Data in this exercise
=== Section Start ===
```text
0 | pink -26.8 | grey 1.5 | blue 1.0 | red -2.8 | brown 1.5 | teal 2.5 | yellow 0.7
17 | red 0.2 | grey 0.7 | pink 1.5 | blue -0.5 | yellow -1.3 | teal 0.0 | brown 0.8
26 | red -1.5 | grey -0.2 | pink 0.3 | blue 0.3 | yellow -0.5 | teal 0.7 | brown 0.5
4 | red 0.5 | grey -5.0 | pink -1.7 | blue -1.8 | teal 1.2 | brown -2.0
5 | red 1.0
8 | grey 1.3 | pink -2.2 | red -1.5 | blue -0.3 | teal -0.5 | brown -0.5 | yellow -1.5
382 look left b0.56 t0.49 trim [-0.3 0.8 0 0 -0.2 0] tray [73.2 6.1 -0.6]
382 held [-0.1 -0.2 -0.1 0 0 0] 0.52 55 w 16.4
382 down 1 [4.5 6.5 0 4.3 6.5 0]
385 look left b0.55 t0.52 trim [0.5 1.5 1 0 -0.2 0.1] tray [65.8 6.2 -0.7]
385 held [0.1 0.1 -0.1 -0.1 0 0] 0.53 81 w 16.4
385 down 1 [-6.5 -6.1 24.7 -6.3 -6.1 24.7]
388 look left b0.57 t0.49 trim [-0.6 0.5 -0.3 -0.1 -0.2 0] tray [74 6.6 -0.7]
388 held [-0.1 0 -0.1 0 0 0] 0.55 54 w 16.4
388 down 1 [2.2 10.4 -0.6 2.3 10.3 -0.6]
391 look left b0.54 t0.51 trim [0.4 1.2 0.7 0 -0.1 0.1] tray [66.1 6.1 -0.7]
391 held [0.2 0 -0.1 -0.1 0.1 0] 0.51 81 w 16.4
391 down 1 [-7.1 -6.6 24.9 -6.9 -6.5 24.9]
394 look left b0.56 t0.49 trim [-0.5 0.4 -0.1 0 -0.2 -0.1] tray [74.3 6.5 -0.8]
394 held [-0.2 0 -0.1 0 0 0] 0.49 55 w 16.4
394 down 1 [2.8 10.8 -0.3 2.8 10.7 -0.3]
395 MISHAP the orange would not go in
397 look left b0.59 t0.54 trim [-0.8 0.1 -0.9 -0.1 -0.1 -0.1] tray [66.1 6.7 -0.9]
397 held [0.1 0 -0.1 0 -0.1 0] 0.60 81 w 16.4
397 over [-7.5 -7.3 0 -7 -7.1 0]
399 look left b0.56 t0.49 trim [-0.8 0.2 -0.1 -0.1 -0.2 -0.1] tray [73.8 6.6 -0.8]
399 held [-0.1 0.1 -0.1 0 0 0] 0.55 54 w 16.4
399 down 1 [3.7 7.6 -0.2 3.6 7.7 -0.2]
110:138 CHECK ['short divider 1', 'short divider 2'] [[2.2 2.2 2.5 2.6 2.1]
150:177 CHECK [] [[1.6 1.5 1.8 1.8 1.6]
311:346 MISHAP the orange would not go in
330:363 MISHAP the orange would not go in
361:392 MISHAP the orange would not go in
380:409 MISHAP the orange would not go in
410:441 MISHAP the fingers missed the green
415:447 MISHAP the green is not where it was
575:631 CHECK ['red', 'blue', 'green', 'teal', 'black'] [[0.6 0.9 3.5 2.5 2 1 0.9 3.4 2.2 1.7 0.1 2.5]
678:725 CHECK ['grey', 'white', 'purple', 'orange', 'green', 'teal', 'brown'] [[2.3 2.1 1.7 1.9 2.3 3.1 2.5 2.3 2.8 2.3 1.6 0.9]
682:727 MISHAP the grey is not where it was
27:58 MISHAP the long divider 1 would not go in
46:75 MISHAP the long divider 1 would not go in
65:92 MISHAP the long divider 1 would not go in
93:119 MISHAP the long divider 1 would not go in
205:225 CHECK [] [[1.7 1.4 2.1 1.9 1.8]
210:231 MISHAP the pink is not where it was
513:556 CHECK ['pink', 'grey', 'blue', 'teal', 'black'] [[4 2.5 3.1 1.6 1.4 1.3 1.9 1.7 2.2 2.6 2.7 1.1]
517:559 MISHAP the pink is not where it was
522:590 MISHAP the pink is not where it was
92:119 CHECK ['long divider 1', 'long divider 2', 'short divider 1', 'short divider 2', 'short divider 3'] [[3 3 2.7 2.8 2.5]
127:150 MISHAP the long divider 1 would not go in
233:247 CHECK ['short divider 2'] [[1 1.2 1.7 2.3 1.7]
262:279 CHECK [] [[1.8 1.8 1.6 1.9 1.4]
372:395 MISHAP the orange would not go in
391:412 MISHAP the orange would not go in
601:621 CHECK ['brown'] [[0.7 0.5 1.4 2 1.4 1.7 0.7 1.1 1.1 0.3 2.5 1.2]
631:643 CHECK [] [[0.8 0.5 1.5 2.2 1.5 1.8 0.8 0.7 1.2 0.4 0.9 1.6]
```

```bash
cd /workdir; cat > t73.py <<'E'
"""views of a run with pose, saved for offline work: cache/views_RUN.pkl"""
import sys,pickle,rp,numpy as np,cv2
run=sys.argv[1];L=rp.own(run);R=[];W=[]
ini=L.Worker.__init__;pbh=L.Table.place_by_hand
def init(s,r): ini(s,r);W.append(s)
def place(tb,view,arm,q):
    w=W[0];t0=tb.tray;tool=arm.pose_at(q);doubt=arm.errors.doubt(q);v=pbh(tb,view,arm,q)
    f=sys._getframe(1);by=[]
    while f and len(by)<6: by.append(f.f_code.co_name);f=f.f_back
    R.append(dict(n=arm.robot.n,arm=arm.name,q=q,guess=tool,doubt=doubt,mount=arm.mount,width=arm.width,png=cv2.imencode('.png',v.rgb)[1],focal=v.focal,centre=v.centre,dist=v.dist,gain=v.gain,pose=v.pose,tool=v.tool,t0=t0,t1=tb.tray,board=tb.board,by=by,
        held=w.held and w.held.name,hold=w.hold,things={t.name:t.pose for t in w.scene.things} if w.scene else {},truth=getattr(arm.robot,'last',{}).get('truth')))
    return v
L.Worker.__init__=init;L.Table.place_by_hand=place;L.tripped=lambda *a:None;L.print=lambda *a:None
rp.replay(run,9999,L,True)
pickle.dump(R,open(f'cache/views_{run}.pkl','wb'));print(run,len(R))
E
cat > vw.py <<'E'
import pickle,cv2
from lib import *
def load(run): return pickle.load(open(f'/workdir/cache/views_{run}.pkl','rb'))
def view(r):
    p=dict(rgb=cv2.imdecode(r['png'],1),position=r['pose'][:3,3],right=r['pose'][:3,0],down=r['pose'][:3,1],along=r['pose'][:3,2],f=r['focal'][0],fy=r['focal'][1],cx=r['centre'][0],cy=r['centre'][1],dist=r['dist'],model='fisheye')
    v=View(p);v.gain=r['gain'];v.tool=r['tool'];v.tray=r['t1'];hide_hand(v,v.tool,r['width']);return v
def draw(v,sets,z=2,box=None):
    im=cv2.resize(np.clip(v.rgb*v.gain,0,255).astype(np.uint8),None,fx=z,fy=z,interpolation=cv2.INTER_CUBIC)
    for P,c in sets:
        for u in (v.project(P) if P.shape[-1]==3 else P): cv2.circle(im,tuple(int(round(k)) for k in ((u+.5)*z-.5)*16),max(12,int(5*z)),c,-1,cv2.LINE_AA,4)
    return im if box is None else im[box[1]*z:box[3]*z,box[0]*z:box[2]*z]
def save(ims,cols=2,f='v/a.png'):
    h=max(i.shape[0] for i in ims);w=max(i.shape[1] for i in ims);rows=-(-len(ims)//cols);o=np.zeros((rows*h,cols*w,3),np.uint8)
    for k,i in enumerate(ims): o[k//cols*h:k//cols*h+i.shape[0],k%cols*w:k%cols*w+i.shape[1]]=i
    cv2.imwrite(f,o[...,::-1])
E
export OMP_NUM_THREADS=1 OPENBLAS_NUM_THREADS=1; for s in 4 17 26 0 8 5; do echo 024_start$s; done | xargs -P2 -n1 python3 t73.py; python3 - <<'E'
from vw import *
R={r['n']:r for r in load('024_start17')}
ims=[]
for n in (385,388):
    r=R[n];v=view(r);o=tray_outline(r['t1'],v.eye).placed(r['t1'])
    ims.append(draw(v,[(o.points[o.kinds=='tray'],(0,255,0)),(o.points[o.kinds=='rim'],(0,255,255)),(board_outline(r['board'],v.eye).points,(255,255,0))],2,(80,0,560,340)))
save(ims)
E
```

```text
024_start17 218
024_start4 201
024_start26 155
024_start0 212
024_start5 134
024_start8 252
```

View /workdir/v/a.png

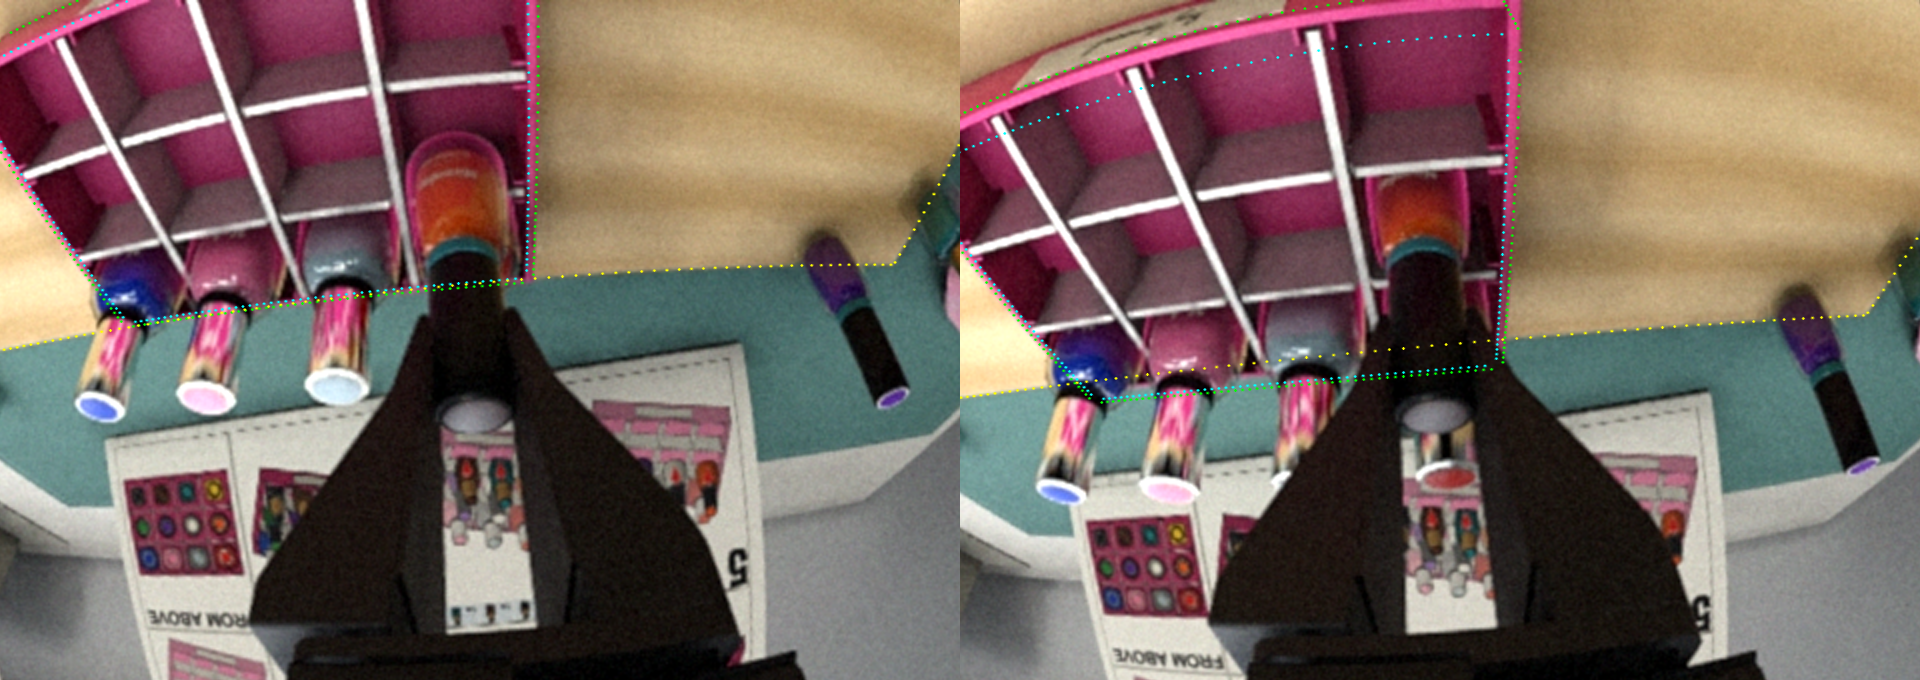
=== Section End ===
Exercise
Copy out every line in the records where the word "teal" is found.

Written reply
0 | pink -26.8 | grey 1.5 | blue 1.0 | red -2.8 | brown 1.5 | teal 2.5 | yellow 0.7
17 | red 0.2 | grey 0.7 | pink 1.5 | blue -0.5 | yellow -1.3 | teal 0.0 | brown 0.8
26 | red -1.5 | grey -0.2 | pink 0.3 | blue 0.3 | yellow -0.5 | teal 0.7 | brown 0.5
4 | red 0.5 | grey -5.0 | pink -1.7 | blue -1.8 | teal 1.2 | brown -2.0
8 | grey 1.3 | pink -2.2 | red -1.5 | blue -0.3 | teal -0.5 | brown -0.5 | yellow -1.5
575:631 CHECK ['red', 'blue', 'green', 'teal', 'black'] [[0.6 0.9 3.5 2.5 2 1 0.9 3.4 2.2 1.7 0.1 2.5]
678:725 CHECK ['grey', 'white', 'purple', 'orange', 'green', 'teal', 'brown'] [[2.3 2.1 1.7 1.9 2.3 3.1 2.5 2.3 2.8 2.3 1.6 0.9]
513:556 CHECK ['pink', 'grey', 'blue', 'teal', 'black'] [[4 2.5 3.1 1.6 1.4 1.3 1.9 1.7 2.2 2.6 2.7 1.1]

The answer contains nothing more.